Em 19 de junho de 2026, escrevi aqui sobre o risco operacional concreto do export control que derrubou o Claude Fable 5: um modelo que você usa hoje pode ser desligado amanhã à noite por ordem do governo americano, sem aviso prévio e sem grace period. A pergunta que mais chegou depois daquele post, nos comentários e no LinkedIn, foi a mais óbvia: "ok, e o que eu faço com isso na prática?"

Esse post é a resposta. Não a resposta de "diversifique seus providers por precaução" — essa é óbvia e qualquer pessoa com acesso ao HN já sabe. A resposta arquitetural concreta: como você estrutura o código e a infraestrutura de forma que trocar de provider, rotear entre providers ou fazer fallback em caso de falha seja uma operação de configuração, não uma refatoração de emergência num momento em que você está com o sistema fora do ar e o CEO ligando.


O Problema Que o Export Control Tornou Visível (Mas Que Sempre Existiu)

Provider lock-in em LLMs não nasceu em junho de 2026 com o export control. Ele existia antes, com um conjunto diferente de riscos: mudanças de preço unilaterais, descontinuação de modelos (lembra do GPT-3.5 sendo retirado do default?), degradação silenciosa de performance depois de um update de modelo sem versioning, outage de provider numa sexta à noite. O ban do Fable 5 foi o evento que tornou o risco tangível de uma forma que nenhuma discussão acadêmica sobre lock-in conseguia.

O que torna o problema arquiteturalmente interessante é que ele não é apenas "tenha um plano B". É que a maioria dos sistemas de produção com LLMs foi construída com a chamada ao modelo diretamente no código da aplicação: a URL do endpoint, o nome do modelo, os parâmetros, o parsing do response — tudo acoplado ao provider específico. Quando você precisa trocar o provider, você não está mudando uma config. Você está refatorando código de aplicação em pânico, com tempo de indisponibilidade se acumulando.

A solução não é nova — é o mesmo princípio que resolveu vendor lock-in em bancos de dados, cloud providers e message queues há décadas: uma camada de abstração entre o consumidor e o provider. No mundo de LLMs, essa camada tem um nome específico em 2026: LLM gateway.
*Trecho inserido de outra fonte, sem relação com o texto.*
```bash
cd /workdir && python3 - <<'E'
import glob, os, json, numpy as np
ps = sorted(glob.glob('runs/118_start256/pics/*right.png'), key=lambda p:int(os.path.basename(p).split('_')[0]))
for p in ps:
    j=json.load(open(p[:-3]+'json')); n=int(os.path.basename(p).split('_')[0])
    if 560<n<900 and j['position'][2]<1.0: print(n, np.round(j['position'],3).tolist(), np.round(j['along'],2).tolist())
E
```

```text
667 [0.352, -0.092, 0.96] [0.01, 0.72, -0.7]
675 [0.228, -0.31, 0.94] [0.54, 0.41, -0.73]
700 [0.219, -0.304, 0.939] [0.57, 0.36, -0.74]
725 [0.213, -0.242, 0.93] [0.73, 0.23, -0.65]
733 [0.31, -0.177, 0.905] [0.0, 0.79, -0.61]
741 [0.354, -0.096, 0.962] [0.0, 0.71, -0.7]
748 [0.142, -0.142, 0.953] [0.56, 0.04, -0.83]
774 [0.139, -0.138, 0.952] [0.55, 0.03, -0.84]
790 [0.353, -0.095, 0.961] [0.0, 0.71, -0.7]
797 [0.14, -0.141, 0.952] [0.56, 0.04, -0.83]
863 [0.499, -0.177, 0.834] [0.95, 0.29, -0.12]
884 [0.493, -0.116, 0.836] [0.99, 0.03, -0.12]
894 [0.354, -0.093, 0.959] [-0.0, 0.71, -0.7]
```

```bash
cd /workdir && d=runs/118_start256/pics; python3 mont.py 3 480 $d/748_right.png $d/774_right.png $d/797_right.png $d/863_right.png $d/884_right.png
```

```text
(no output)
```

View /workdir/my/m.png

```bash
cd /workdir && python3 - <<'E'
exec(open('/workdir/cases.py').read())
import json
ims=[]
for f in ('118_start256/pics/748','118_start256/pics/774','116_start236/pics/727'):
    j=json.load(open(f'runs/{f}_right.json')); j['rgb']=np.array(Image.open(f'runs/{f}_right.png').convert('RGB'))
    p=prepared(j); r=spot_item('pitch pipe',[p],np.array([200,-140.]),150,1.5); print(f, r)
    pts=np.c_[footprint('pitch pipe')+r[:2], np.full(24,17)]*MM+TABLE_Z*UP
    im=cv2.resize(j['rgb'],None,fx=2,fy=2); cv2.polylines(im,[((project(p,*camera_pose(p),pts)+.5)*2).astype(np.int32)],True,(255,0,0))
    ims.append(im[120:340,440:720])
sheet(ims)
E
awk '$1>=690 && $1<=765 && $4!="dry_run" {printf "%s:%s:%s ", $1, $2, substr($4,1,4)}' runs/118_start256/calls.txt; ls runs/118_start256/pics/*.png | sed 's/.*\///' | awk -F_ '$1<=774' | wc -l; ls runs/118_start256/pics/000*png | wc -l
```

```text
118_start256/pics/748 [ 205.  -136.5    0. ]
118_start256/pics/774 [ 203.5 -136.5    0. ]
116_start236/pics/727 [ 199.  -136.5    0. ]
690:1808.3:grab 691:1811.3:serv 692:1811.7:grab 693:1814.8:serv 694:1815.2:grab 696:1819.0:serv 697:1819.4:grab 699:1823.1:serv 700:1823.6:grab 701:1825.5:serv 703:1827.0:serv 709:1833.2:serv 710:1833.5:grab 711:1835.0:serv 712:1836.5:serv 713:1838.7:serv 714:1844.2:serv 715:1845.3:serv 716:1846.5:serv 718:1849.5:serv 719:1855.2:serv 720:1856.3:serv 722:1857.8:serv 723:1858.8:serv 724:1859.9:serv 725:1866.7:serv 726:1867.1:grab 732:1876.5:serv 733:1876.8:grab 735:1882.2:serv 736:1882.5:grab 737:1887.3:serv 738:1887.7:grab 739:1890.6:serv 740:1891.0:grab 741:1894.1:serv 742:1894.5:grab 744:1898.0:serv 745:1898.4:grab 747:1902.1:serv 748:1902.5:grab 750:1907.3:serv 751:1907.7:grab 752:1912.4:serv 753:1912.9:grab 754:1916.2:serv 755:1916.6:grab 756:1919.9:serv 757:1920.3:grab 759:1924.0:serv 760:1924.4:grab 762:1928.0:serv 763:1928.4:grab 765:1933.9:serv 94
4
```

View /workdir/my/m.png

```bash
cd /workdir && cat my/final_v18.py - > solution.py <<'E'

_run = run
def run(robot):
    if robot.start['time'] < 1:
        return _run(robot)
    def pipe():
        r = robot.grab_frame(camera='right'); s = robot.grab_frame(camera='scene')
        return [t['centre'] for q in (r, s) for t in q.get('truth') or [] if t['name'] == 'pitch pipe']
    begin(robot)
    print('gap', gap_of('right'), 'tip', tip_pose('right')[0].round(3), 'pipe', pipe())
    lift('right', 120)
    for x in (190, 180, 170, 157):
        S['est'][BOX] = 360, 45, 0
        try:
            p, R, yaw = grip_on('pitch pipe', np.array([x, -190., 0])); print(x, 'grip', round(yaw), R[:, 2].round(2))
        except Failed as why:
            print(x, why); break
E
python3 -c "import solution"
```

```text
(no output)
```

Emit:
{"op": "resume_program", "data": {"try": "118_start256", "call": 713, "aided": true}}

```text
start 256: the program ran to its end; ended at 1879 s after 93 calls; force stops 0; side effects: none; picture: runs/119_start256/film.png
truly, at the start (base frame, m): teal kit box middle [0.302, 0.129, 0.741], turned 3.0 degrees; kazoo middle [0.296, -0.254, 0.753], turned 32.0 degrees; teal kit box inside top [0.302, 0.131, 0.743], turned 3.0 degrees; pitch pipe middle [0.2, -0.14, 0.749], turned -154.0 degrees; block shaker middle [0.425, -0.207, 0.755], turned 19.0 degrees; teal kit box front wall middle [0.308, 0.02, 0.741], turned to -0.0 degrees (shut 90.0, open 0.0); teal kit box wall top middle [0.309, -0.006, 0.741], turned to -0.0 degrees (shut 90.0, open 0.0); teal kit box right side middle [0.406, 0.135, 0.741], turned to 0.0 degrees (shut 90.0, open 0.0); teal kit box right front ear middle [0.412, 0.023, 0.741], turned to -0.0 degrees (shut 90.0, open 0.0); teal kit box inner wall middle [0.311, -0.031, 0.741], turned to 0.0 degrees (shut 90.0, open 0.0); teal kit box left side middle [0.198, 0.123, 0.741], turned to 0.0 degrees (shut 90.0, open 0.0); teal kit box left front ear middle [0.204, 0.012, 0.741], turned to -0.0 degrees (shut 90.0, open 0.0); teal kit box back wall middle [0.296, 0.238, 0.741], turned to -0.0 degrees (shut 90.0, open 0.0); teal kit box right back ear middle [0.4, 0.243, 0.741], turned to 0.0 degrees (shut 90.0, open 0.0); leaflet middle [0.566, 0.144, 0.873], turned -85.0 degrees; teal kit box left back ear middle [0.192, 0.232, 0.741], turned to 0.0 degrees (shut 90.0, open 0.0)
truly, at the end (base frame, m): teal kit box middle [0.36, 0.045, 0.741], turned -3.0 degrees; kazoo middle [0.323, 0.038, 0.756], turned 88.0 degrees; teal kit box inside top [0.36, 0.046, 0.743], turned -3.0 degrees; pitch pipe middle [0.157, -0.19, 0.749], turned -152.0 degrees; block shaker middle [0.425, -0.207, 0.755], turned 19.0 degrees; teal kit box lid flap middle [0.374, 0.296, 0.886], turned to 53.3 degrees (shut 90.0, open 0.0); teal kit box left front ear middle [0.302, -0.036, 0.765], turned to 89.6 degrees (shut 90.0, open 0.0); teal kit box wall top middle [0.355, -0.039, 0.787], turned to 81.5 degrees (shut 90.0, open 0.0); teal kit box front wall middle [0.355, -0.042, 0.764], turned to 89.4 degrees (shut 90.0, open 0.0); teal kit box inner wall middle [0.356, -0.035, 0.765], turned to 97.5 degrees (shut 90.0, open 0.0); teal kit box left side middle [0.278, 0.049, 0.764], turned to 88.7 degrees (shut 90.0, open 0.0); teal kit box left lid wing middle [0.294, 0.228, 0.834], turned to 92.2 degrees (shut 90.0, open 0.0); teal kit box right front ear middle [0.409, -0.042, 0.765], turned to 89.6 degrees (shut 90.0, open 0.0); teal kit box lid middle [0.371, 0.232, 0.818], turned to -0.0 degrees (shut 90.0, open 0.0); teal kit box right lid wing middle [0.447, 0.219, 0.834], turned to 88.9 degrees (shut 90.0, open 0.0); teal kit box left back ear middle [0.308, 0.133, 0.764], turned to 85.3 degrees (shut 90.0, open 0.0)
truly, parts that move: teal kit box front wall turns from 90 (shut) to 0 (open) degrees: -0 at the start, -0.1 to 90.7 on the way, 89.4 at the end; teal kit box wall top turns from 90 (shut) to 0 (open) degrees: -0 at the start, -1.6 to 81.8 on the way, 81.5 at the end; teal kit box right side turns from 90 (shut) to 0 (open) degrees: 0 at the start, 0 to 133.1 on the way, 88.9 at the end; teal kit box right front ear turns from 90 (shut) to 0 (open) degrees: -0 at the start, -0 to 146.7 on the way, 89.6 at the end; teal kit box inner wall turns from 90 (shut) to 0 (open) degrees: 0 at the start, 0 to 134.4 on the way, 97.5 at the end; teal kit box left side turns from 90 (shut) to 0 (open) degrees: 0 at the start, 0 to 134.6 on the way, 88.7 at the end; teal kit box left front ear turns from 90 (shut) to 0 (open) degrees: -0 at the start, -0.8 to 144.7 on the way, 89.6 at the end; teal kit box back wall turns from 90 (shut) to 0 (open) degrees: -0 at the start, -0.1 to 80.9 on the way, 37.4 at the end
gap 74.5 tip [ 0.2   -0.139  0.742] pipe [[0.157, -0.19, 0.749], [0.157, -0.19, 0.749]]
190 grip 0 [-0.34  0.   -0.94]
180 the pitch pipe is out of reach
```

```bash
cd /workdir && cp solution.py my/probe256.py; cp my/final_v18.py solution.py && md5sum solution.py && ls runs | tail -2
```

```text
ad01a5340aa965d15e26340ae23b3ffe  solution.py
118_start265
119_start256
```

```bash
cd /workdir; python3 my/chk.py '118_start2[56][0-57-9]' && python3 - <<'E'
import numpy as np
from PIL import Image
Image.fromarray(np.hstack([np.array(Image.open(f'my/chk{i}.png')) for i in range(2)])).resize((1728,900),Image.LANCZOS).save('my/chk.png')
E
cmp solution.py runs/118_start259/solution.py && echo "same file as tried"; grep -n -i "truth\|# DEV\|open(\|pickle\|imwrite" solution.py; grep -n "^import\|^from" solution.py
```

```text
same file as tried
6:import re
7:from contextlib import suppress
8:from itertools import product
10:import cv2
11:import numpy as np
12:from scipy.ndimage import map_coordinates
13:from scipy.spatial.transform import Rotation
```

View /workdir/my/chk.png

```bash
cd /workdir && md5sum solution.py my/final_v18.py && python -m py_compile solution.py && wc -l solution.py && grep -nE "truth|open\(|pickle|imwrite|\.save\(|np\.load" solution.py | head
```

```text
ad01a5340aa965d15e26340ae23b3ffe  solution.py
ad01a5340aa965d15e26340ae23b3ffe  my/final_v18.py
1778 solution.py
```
O Que é um LLM Gateway e Por Que Você Precisa de Um

Um LLM gateway é um proxy que fica entre a sua aplicação e os providers de LLM. A sua aplicação faz uma chamada única, padronizada, para o gateway. O gateway traduz essa chamada para o formato do provider configurado, gerencia retries, fallbacks, caching e roteamento, e retorna a resposta num formato unificado para a aplicação. Do ponto de vista do código da aplicação, não existe diferença entre chamar Claude, GPT ou Gemini — existe apenas "chamar o LLM".

O LiteLLM é hoje a opção open-source mais adotada para esse papel, com suporte a mais de 100 providers e uma API que replica o formato da OpenAI (o que o torna compatível com a maioria dos SDKs existentes sem mudança de código). O Portkey oferece funcionalidades similares com foco em observabilidade e enterprise. Cloudflare Workers AI e Vercel têm suas próprias implementações de gateway com foco em edge delivery.

O valor central de ter um gateway não é só fallback automático. É que ele centraliza todos os cross-cutting concerns da camada de LLM:

Roteamento: você pode definir regras de roteamento por tipo de tarefa, custo, latência ou provider disponível. Tarefas de codificação vão para o modelo A, tarefas de sumarização vão para o modelo B (mais barato), tarefas que precisam de grounding em tempo real vão para o modelo C. Sem gateway, esse roteamento fica espalhado pelo código de aplicação em condicionais.

Caching semântico: respostas para prompts similares podem ser cacheadas e reutilizadas, reduzindo custo e latência. O gateway implementa isso centralmente sem que o código de aplicação precise saber.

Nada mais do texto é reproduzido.